JAKARTA, SAWIT INDONESIA – Asosiasi Petani Kelapa Sawit Indonesia (APKASINDO) mengirimkan surat kepada Antonio Tajjani, Presiden Parlemen Eropa untuk mengungkapkan kekecewaannya terhadap kebijakan Renewable Energy Directive (RED) II Uni Eropa dan delegated act.
Melalui surat ini, Gulat ME.Manurung, Ketua Umum APKASINDO, menuturkan di saat Uni Eropa mengkampanyekan penggunaan energi bersih untuk lingkungan yang lebih baik, tetapi Eropa memilih untuk melakukannya dengan membahayakan hidup kita. Sebab, industri kelapa sawit di Indonesia terbukti berkontribusi terhadap pembangunan di masyarakat pedesaan.
“Hingga sekarang, industri sawit menyediakan pekerjaan untuk lebih dari 2,3 juta petani kecil dan 4,6 juta pekerjanya. Jika kita melihat lebih dekat, itu menjadi sumber penghidupan bagi lebih dari 20 juta orang, jika kita menghitung semua pekerja dan keluarga mereka yang bergantung pada industri,” jelas Gulat.
Lebih lanjut Gulat menyatakan Eropa perlu mempertimbangkan kebijakan yang dibuatnya karena akan berisiko terhadap jumlah angka pengangguran, kemiskinan dan kehilangan akses ke layanan kesehatan dan pendidikan dasar,
“Meskipun kami adalah petani kecil, kami terus meningkatkan cara memproduksi minyak kelapa sawit secara berkelanjutan. Kendati ada biaya yang harus kami tanggung untuk mendapatkan produk bersertifikat untuk memenuhi standar teknis yang semakin meningkat yang diperlukan khususnya oleh peraturan Eropa,” terang Gulat.
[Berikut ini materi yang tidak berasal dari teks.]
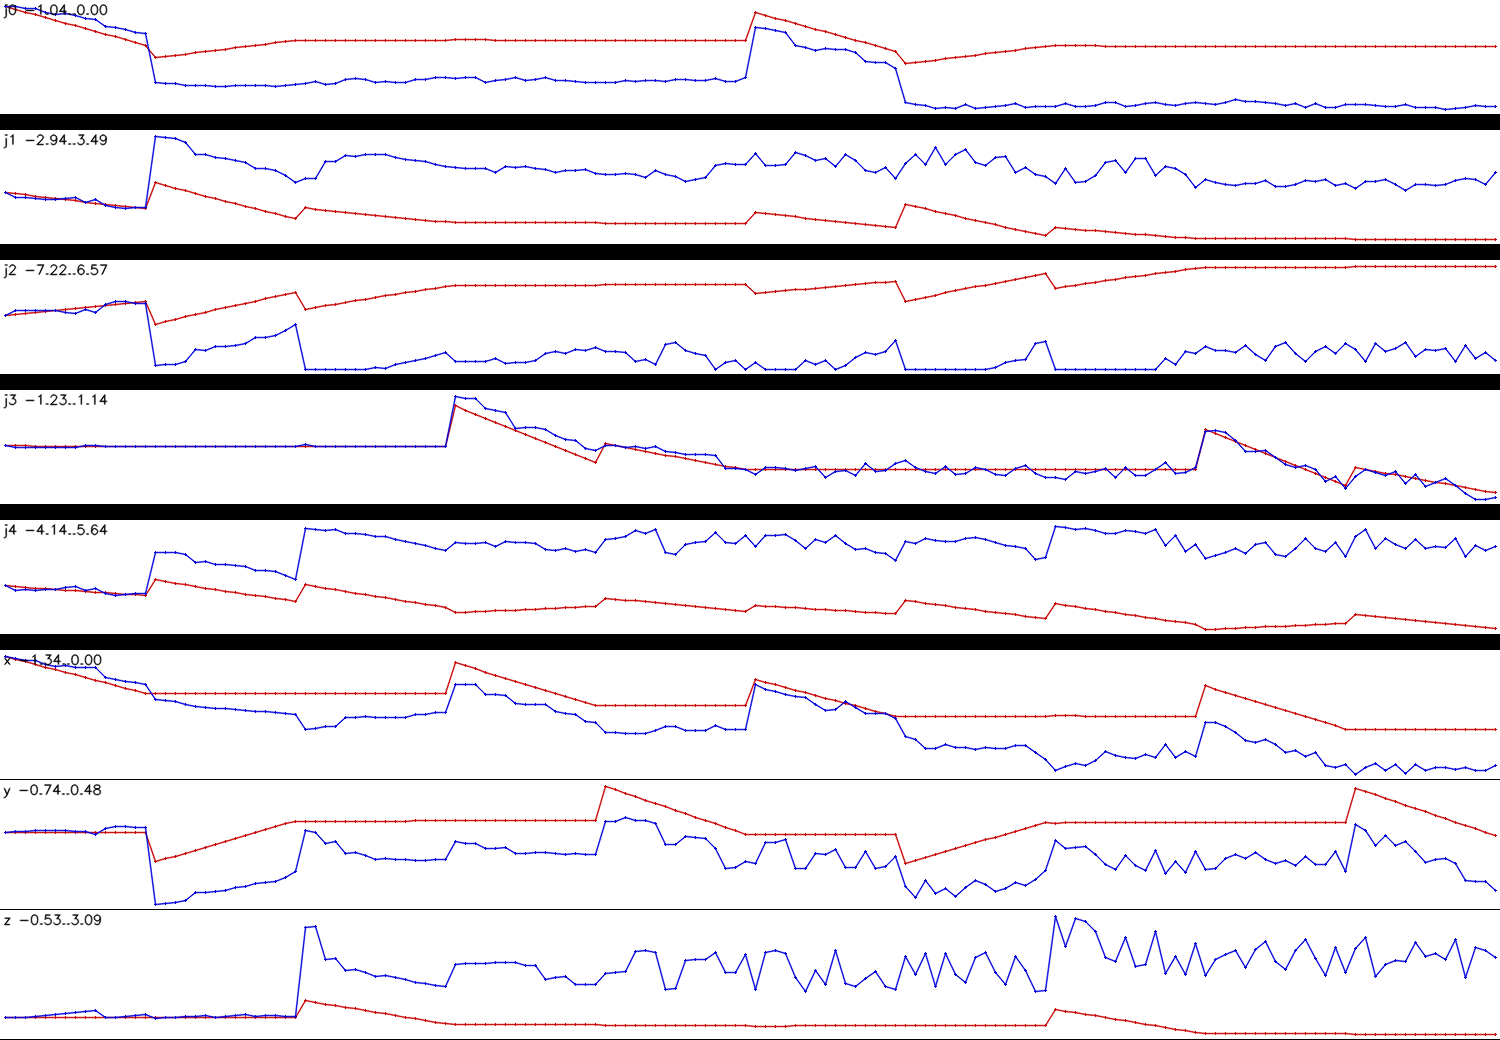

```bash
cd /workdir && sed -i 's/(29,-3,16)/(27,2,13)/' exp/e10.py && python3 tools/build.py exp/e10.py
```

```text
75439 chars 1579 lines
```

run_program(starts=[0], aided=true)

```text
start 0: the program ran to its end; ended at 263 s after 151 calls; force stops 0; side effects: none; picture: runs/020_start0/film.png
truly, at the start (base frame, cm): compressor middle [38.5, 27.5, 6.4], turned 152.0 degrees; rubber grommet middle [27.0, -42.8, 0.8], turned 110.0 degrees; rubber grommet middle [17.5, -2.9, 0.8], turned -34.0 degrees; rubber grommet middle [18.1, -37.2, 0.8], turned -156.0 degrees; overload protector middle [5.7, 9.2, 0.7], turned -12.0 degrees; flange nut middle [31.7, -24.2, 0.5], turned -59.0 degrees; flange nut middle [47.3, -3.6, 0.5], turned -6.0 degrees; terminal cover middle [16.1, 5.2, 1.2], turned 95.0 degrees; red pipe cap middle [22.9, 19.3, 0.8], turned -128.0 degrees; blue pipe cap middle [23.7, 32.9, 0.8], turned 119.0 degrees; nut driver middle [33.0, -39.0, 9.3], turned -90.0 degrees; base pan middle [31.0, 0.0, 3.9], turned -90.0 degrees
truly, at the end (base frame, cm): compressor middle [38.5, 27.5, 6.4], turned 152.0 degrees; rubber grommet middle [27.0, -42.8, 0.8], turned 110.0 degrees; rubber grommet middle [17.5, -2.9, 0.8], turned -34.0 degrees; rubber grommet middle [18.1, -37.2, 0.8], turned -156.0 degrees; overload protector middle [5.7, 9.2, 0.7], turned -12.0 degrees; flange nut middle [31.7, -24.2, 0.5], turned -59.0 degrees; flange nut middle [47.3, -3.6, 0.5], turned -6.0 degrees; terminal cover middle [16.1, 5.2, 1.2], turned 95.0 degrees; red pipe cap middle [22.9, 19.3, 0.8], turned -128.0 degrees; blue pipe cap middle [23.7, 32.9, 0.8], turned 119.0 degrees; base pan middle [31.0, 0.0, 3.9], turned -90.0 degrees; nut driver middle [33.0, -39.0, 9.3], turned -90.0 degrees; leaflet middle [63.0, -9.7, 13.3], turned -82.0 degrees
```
Menurut Gulat, semua upaya yang tadi sayangnya hanya memicu UE untuk mengabaikan kemajuan dan ‘menghukum’ petani kecil dengan mendiskriminasi minyak sawit dan tampaknya menjadikan standar teknis sebagai tiang gawang yang terus bergerak.
Demi menjamin keberlangsungan hidup petani, kata Gulat, pihaknya meminta jaminan perlakuan yang adil sebagai insentif untuk memotivasi petani dalam memproduksi minyak sawit yang lebih baik.
“Saya mengetahui bahwa tindakan UE berusaha memberikan lebih banyak peluang pasar bagi minyak rapesedd yang ditanam sendiri di UE dan menguntungkan petani setempat. Namun, Tuan Presiden, saya percaya sebuah lembaga sebesar Uni Eropa tentu tahu cara yang jauh lebih baik untuk memberikan peluang daripada mendiskriminasi satu komoditas dengan komoditas lainnya,” ujarnya.
APKASINDO menegaskan kembali bahwa minyak kelapa sawit memberikan pemasukan vital bagi masyarakat miskin mengingat lebih dari 40% hasil panen berasal dari petani kecil. Diskriminasi terhadap komoditas ini, terutama yang didasarkan pada kriteria yang cacat secara ilmiah adalah kontraproduktif, tidak hanya dengan konservasi lingkungan, tetapi juga pada dimensi sosial ekonomi yang lebih luas dari pembangunan berkelanjutan.
“Uni Eropa harus secara bijaksana menempatkan pertimbangan seimbang antara tiga dimensi pembangunan berkelanjutan. Alih-alih mempromosikan satu dengan mengorbankan yang lain sebelum mengambil keputusan apa pun di mana dampaknya melampaui wilayah UE.”
Gulat mengharapkan Antonio Tajjani selaku Presiden Parlemen Eropa mempertimbangkan dengan bijak, konsekuensi dari peran UE untuk menempatkan jutaan jiwa dalam risiko kemiskinan sebelum memutuskan lebih jauh tentang kebijakan diskriminatif ini yaitu RED II dan Delegated Act-nya.